Em novembro, a banda canadense multi-platina e quatro vezes vencedora do JUNO Awards, The Sheepdogs, lançou o EP Hell Together. O projeto é uma peça complementar ao EP anterior, Paradise Alone, e o segundo lançamento da banda a partir de seu próprio selo.
Em entrevista ao Wikimetal, Ewan Currie (vocais) e Ryan Gullen (baixista) falam sobre os 20 anos de banda, a nova fase na carreira e os mais recentes EPs.
Confira na íntegra:
Wikimetal: Parabéns pelo novo EP, Hell Together. De que maneira ele se conecta com o EP anterior, Paradise Alone?
Ewan Currie: Tematicamente é como se fosse o outro lado [da moeda]. É como se o Paradise Alone fosse sobre estar em um lugar lindo e incrível, porém sozinho, e Hell Together é sobre estar em uma situação terrível ou estar no inferno, mas ter boa companhia. Eles são como dois lados diferentes tematicamente, mas acho que musicalmente os dois fluem perfeitamente juntos. É rock ‘n’ roll e eu acho que somos nós cavando mais em direção às raízes.
WM: Vocês experimentaram mais o estilo da música Americana neste disco. Eu gostaria de saber como foi esse processo, de escrever os dois discos quase um atrás do outro?
EC: Eu acho que à medida que envelhecemos, talvez eu esteja mais interessado na bela simplicidade da música americana. Acho que quando se é jovem você quer que cada riff seja o maior e melhor à la Led Zeppelin, e quer [que sua música] seja uma pedrada agressiva e insana na cabeça das pessoas. E acho que à medida que envelheço, sou mais levado por uma ótima melodia, boas harmonias, um refrão muito bom. Mas também há uma simplicidade no rock ‘n’ roll de raíz que é como aquele filme, Ratatouille, onde ele pensa em quão bom é o Ratatouille de sua mãe em comparação à culinária sofisticada. Acho que isso é algo que sei que desejo mais à medida que progredimos nesta carreira.

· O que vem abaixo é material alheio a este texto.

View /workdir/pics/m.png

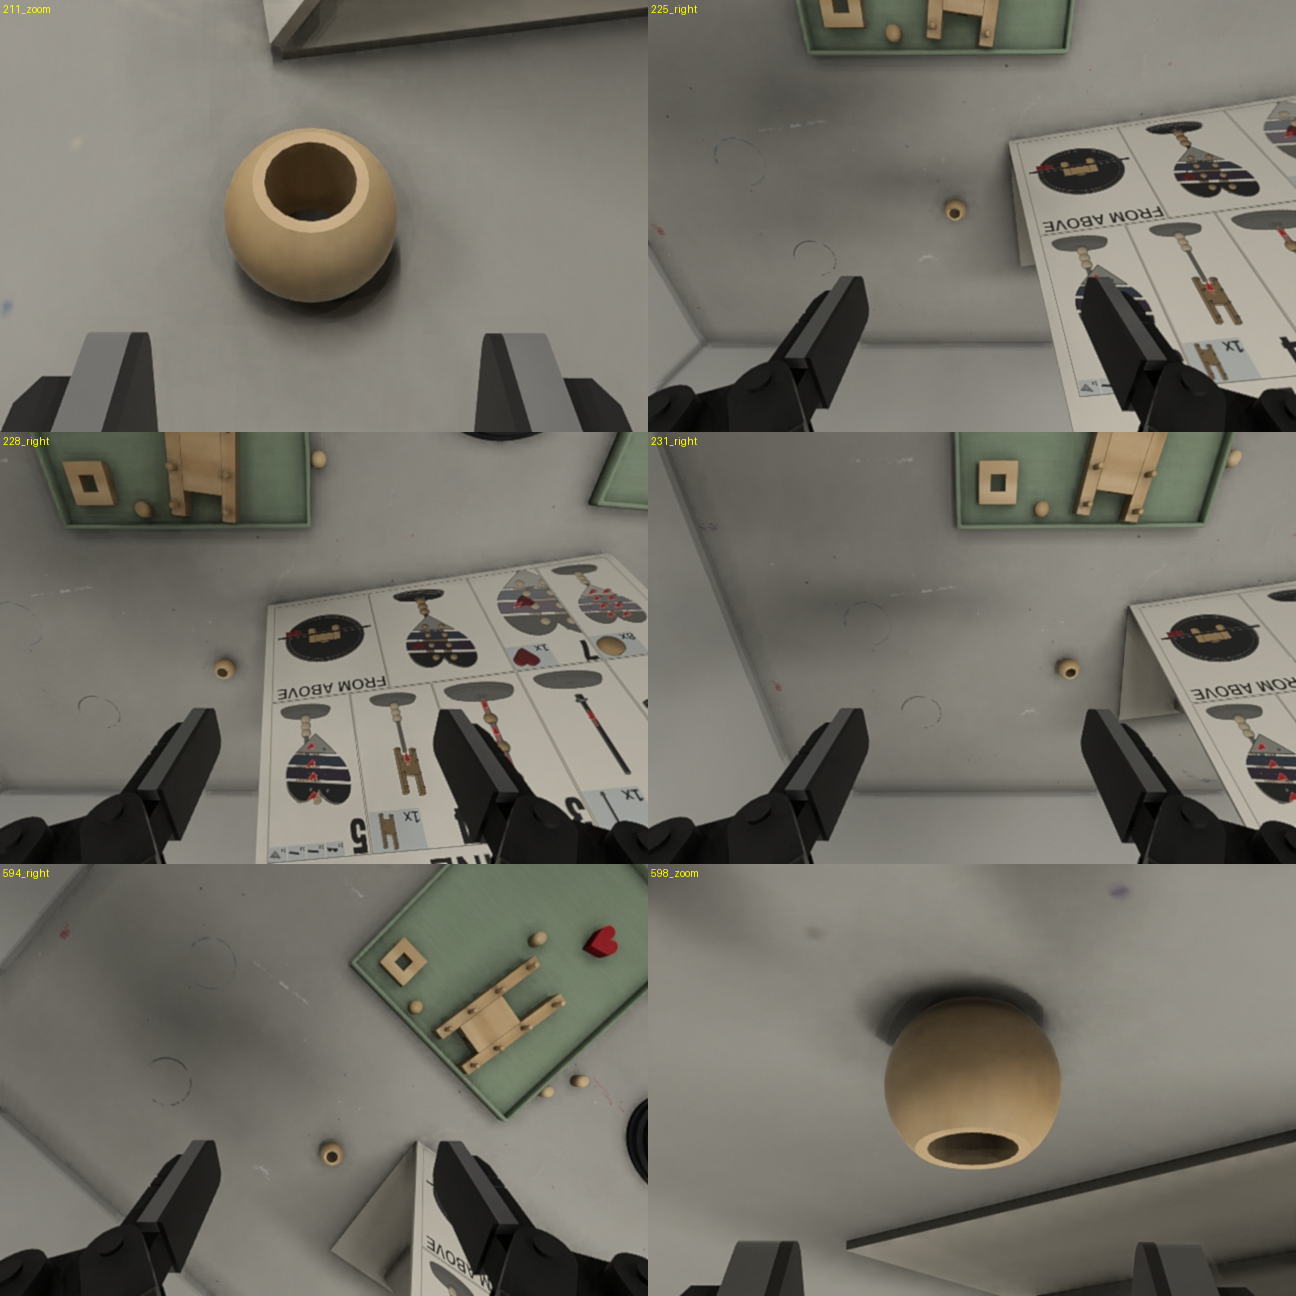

Ryan Gullen: Outra coisa que vale a pena mencionar é que nós realmente tentamos não fazer o mesmo disco repetidamente. Esta não é a primeira vez que exploramos isso, mas acho que todos nós realmente apreciamos um tipo simples de rock direto, mas também algo que talvez seja um pouco mais colorido ou com sabores diferentes, como em outras coisas que fizemos antes. Uma das coisas que tentamos fazer quando gravamos um disco não é gravar as mesmas músicas repetidamente. E ir explorando, se aventurando naquele tipo de reino em que o rock ‘n’ roll se encontra com as raízes e a música blues e, de certa forma, cria uma mistura dessas coisas com alguns elementos country e coisas assim, é algo que realmente gostamos. Nós gostamos de outros artistas fazendo isso. Mas para nós, não ouvimos apenas um tipo específico de música ou um artista específico.Nós tentamos extrair nossa inspiração de lugares diferentes e meio que fundir tudo isso. Portanto, o processo é bastante divertido porque você realmente está se desafiando a adicionar elementos que talvez se afastem um pouco do rock ‘n’ roll puro.
WM: Tem algum artista que serve de inspiração para vocês e que talvez as pessoas ficariam surpresas em saber?
EC: Essa é uma boa pergunta. Sabe o que é engraçado? Quando nós estávamos trabalhando nessas músicas, nós estávamos meio que numa onda de ouvir country dos anos 80 e 90. Não sei como é a relação das pessoas com a música country no Brasil, mas de onde viemos, em Saskatchewan, esse é o tipo de música que você ouviria em um casamento ou em um baile ou em festas quando você está crescendo. Então nós estávamos ouvindo “Cadillac Ranch”, da Nitty Gritty Dirt Band, ou, por exemplo, Alan Jackson. E o que mais me impressionou nessas bandas é que esse tipo de música não soa exatamente como elas, mas o que eu realmente respeito nessa música é que ela é realmente dançante. É só música de guitarra com uns caras cantando e tudo mais, mas se você colocar isso em uma festa as pessoas vão dançar. E eu acho que isso é algo bastante ausente no rock ‘n’ roll, especialmente hoje em dia. Você não vê as pessoas dançando tanto.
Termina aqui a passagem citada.